By Subhash Narayan
New Delhi, Nov 19 (SocialNews.XYZ) World's largest oil company Aramco is yet to make up its mind to participate in disinvestment of Indian fuel refiner and retailer Bharat Petroleum Corporation Ltd (BPCL) where government intends to sell its entire 53.29 per cent stake to a strategic investor.
Sources privy to the development said that Aramco, which kicked off the final phase of its $25 billion IPO on Sunday, is focused on Indian investment primarily to conclude the purchase of 20 per cent stake in Reliance Industries' oil to chemical division and expansion of its upstream business in high growth markets including India.

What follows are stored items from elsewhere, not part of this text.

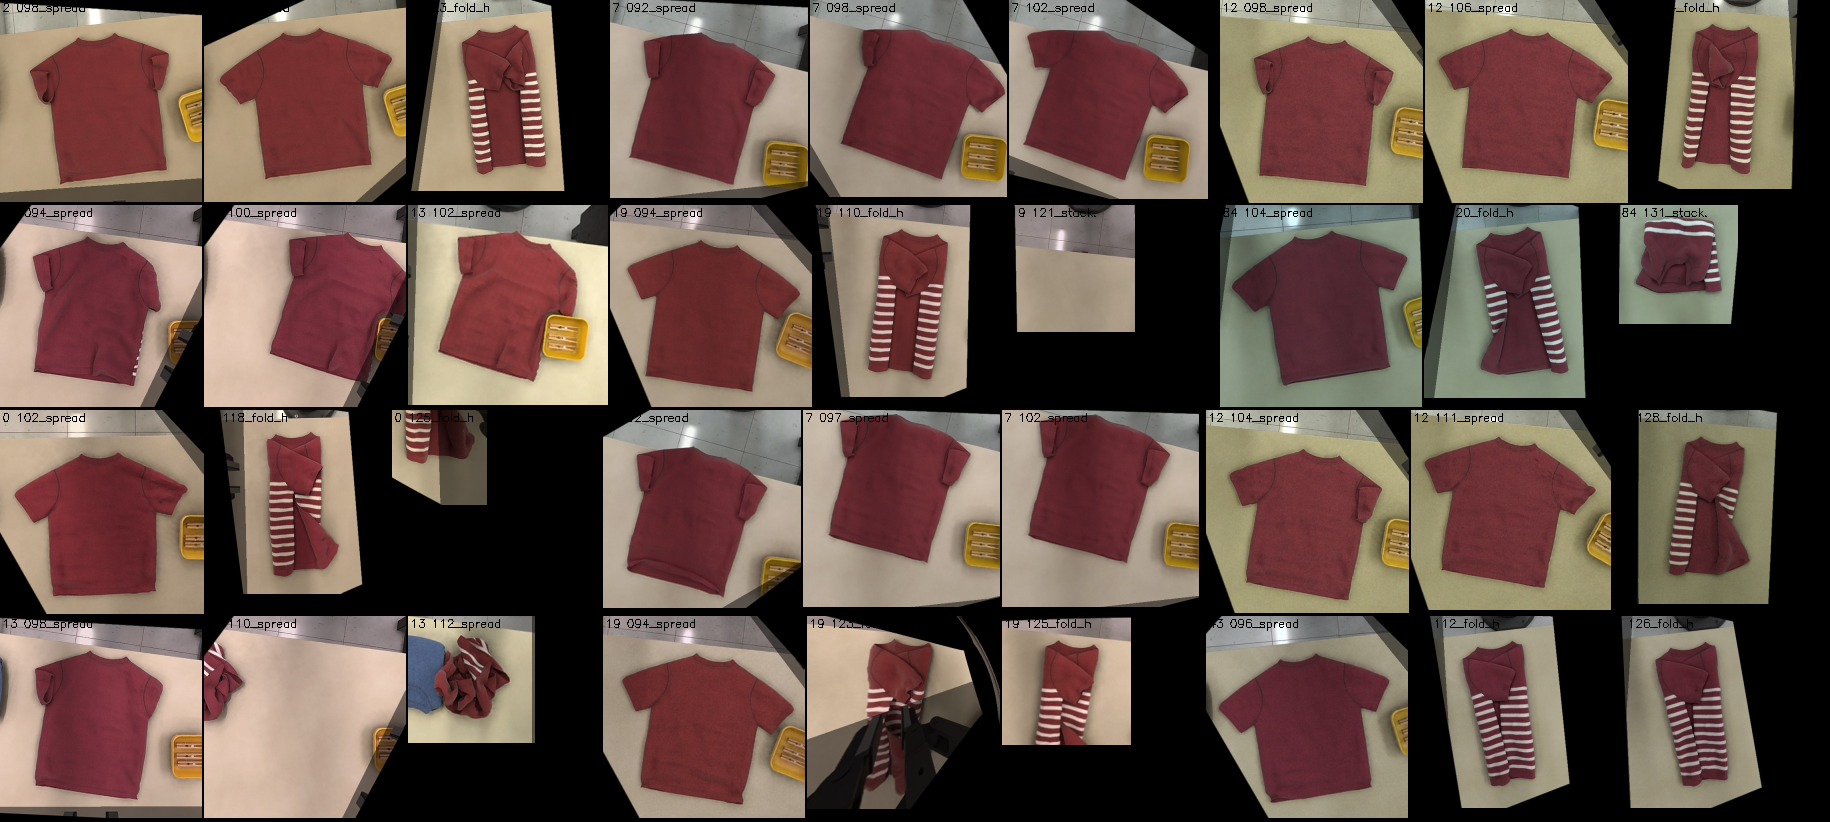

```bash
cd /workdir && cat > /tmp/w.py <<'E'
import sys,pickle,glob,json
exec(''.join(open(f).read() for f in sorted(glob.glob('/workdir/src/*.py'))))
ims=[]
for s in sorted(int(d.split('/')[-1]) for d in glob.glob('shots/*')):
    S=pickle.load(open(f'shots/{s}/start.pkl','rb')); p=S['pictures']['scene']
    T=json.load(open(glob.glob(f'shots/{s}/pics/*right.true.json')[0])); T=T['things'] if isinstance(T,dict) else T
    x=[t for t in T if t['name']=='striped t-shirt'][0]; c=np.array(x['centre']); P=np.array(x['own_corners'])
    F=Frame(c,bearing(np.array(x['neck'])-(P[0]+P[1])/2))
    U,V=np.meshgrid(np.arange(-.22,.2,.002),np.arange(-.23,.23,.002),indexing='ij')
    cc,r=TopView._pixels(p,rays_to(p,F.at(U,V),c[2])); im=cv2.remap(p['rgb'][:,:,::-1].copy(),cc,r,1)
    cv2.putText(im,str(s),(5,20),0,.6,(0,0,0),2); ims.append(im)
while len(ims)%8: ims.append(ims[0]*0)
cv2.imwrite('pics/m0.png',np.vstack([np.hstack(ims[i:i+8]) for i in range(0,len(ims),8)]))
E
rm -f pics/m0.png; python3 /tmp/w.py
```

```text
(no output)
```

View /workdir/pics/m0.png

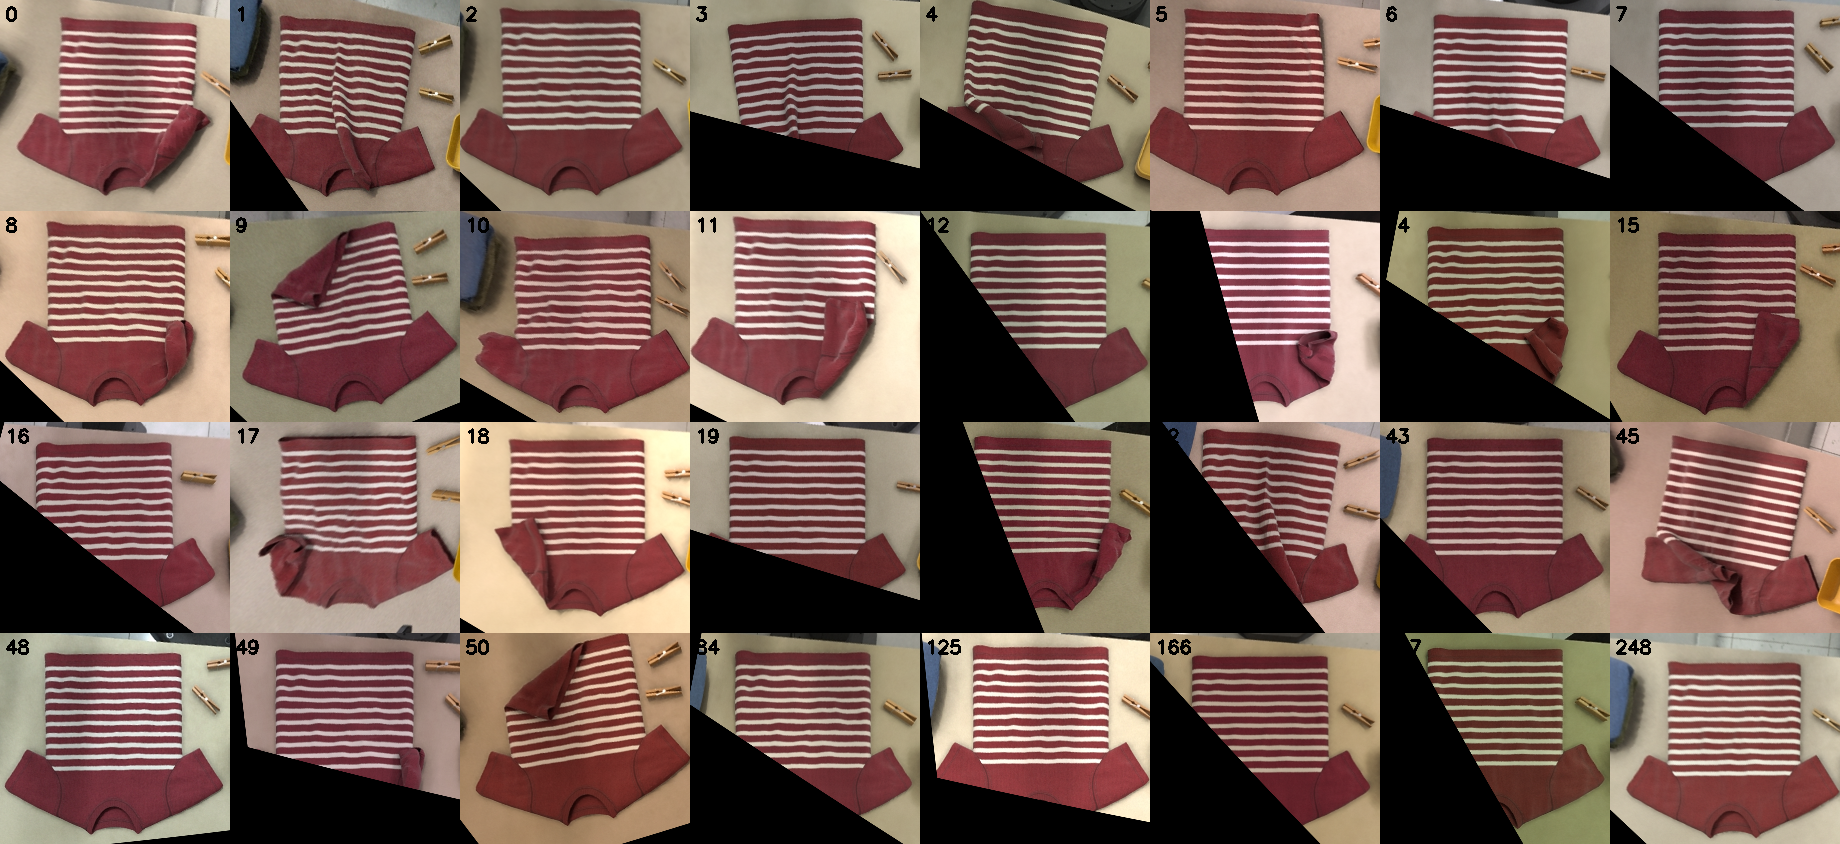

Entering India with a large scale investment in a public sector oil refiner and retailer is not on the horizon as on now, sources said.
When asked specifically on its plan to acquire majority stake in BPCL whether solely or in a consortium, Saudi Aramco declined to comment.
Aramco's lesser focus on BPCL disinvestment may be a cause of worry for the Indian government that is betting big on the oil giant to takeover its entire equity in BPCL. In fact, Finance Minister Nirmala Sitharaman has indicated that BPCL disinvestment may be completed in current fiscal. While government is expected to launch a roadshow for BPCL disinvestment in key global markets soon, there is a strong belief that Aramco fits the bill perfectly with its sheer scale of operations and large size of the balance sheet.
"For Aramco, its huge IPO is of prime concern now. It is selling 1.5 per cent stake in the market that could fetch over $25 billion.Other things, including investments in key markets would come thereafter. Moreover, with BPCL disinvestment requiring investor to pump in close to Rs 1lakh crore (about Rs 60,000 crore for government's stake and balance for open offer), even a company of the size of Aramco will think twice," said an global oil and gas analyst who did not wish to be named on the issue.
Aramco in the past has remained upbeat about the prospect of investment in the Indian market, which is among the largest oil consumers in the world and where demand scenario is expected to remain firm next few decades.This mood has also reflected in the 658 page prospectus filed by the company in the run up to its IPO where apart from its intention to invest in RIL, it has said that company is focussing its downstream investments in areas of high-growth, including India.
Indian government is also looking at Aramco's investment in $60 billion oil refinery proposed in Maharashtra as well get its investment in oil marketing and retailing in the country.
"The bag seems too full for Aramco already and if at all a decision of BPCL stake purchase is taken, Aramco may join hands with some other Indian or overseas player to pick government of India's equity in the company," said the source quoted earlier.
Public sector Indian Oil Corporation (IOC) has also not ruled out its interest for BPCL but is waiting for a green signal from the government to consider placing its interest. However, IOC may not have the financial muscle to for large stake buy and government does not want to add debt burden on PSUs. In such a scenario, analysts believe a possible collaboration between Aramco and IOC may work out. IOC also has started limited foray in Saudi Arabia by helping set up few fuel stations. However, government officials denied build up of any such collaboration at this juncture.
Government's stake is worth over Rs 60,000 crore at prevailing price of BPCL shares on BSE. If the buyer has to further acquire 25 per cent share in an open offer as per takeover code, the total amount with rise close to Rs 1 lakh crore. This is considered too high even by international standards.
On its part, DIPAM is working out a plan to offload entire government equity to a strategic partner, possibly a large overseas oil entity like Saudi Aramco, Total, ExxonMobil, Shell. However, with oil market globally facing a slowdown with demand not picking up despite supply squeeze, the appetite for a large acquisition becomes difficult.
BPCL operates four refineries at Mumbai, Kochi in Kerala, Bina in Madhya Pradesh and Numaligarh in Assam with a combined capacity to convert 38.3 million tonnes of crude oil into fuel. It has 15,078 petrol pumps and 6,004 LPG distributors.
The government proposes to raise Rs 1.05 lakh crore from disinvestment in the current financial year. It had exceeded asset-sale targets of Rs 1 lakh crore in FY18 and Rs 80,000 crore in FY19.